The Flash whisked the startled Batman out of Superman’s grasp before his mighty fist could strike.
“Thanks for the save,” Batman said. “We’ve got to get out friends under control; find out what happened to them!”
“I hear you,” Flash agreed. “I’ll be right back!”
In a twinkling, the Flash disappeared in the direction of the JLA trophy room. In the blink of an eye he was back with Doctor Light’s light-wave weapon. He used it to shine a beam of concentrated red-solar energy on Superman, weakening him enough for several super-speed karate blows to render him unconscious.
“Everyone follow the Flash’s lead!” called out Batman, rising to the role of leader. “Pick your opponents and render them harmless, but without hurting them if you can avoid it!” To illustrate his own command, Batman quickly whipped off his utility belt, wrapped it around his right fist, and threw a punch at Green Lantern. The emerald gladiator, too enraged to block the blow, took it on the point of his chin and crumpled to the floor.
Green Arrow drew, notched, and fired an arrow at Wonder Woman. Instinctively, the amazon warrior raised her bracelets to deflect it. But the arrow was highly magnetized, and it drew her bracelets together. Her bracelets of submission thus chained together by a man, Wonder Woman sank to her knees, defeated.
Aquaman’s powerful arms closed about Hawkman’s neck and shoulders in a Greco-Roman wrestling grapple. In the ensuing struggle, Hawkman took his anti-gravity belt off his own waist and placed it around Aquaman’s. With Hawkman still in mental control of the belt, it sent Aquaman rocketing toward the ceiling, where his head struck with a loud thump.
The Atom, reducing his weight to a few ounces, bounced and leaped around J’onn J’onzz’s head, enraging him. The Martian Manhunter grabbed at the swiftly-moving Atom again and again. The Atom led the rage-blinded Martian out of the meeting room and into the vehicle hangar, where Atom used a remote-control device to start the League’s special jet-craft. The flames spat from the jet afterburners, and J’onn staggered on his feet, weakened. Atom was able to render him unconscious with a single blow at his full 180-pound weight then.

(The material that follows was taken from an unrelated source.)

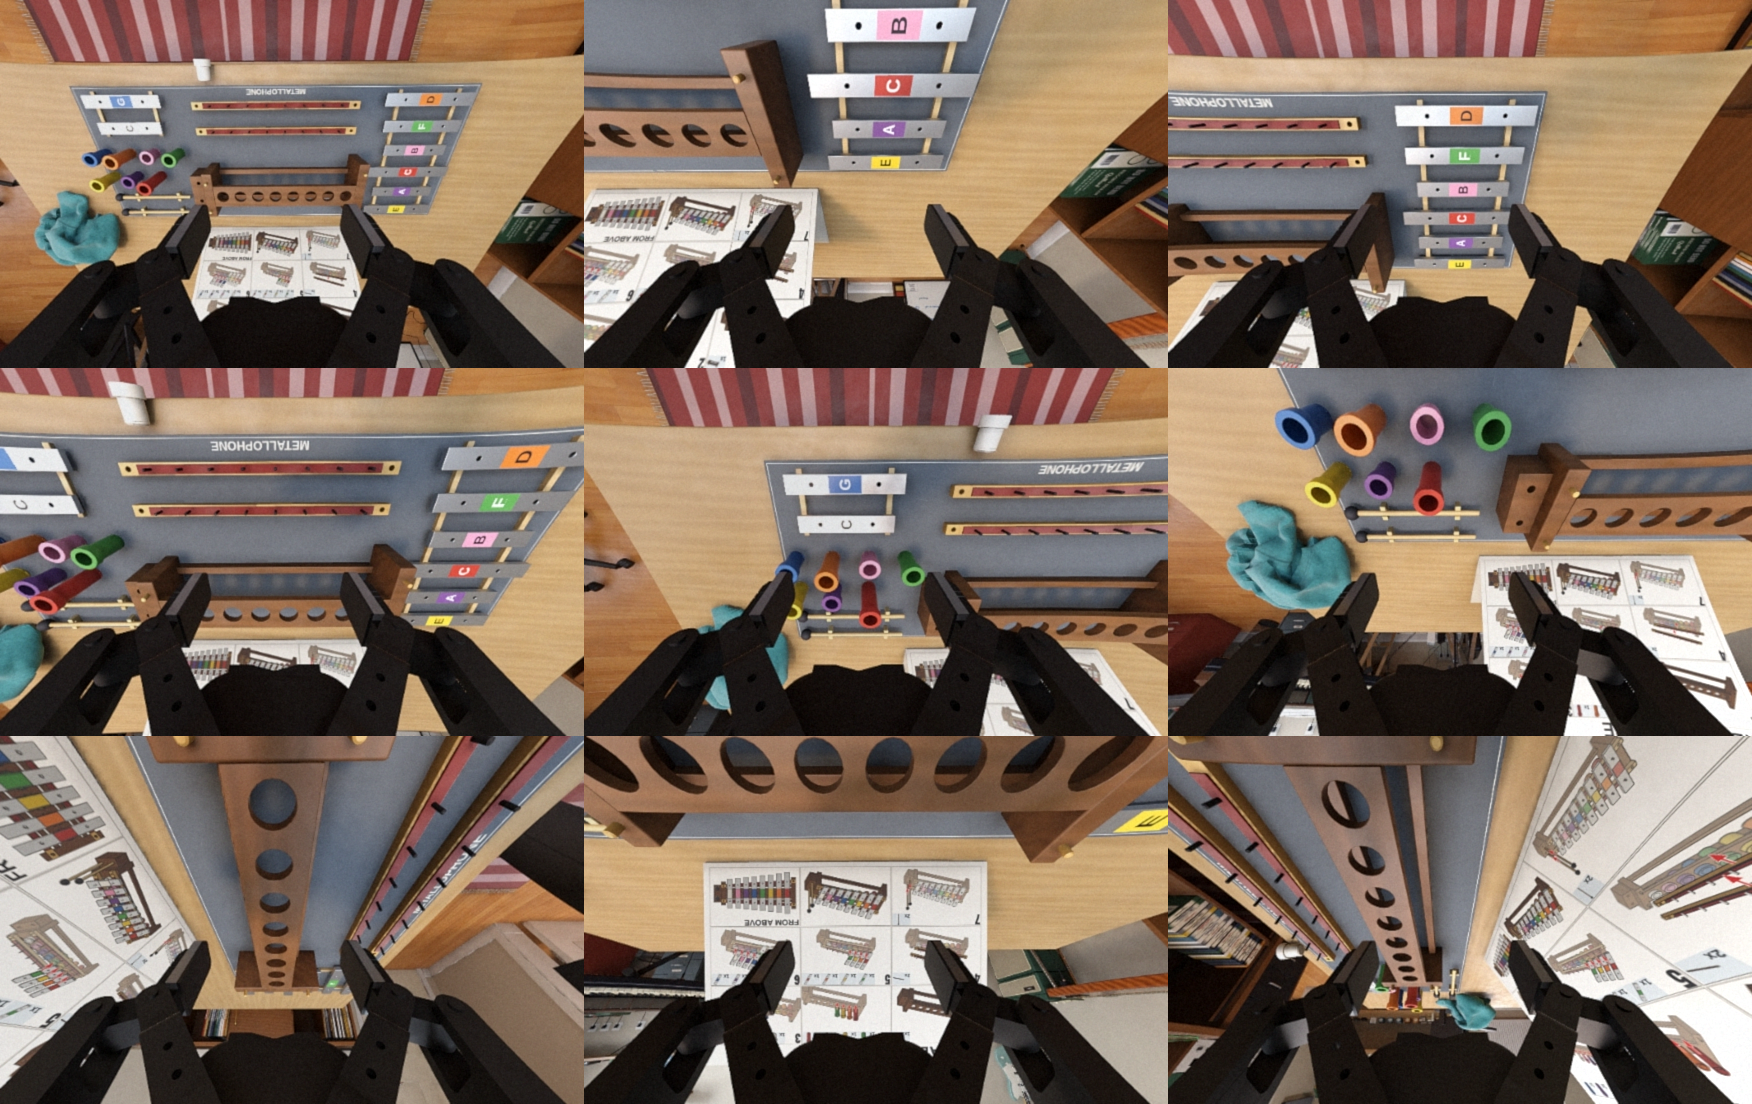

“Good thing we practiced in simulated combat with one another,” Green Arrow noted.
“Our friends were not in their right minds, or we’d never have beaten them that easily,” Batman said. “Let’s get them into the med-lab. I want to know just what made them go off their respective rockers.”
The others silently began carting their comrades into the sick bay. They, too, wanted answers.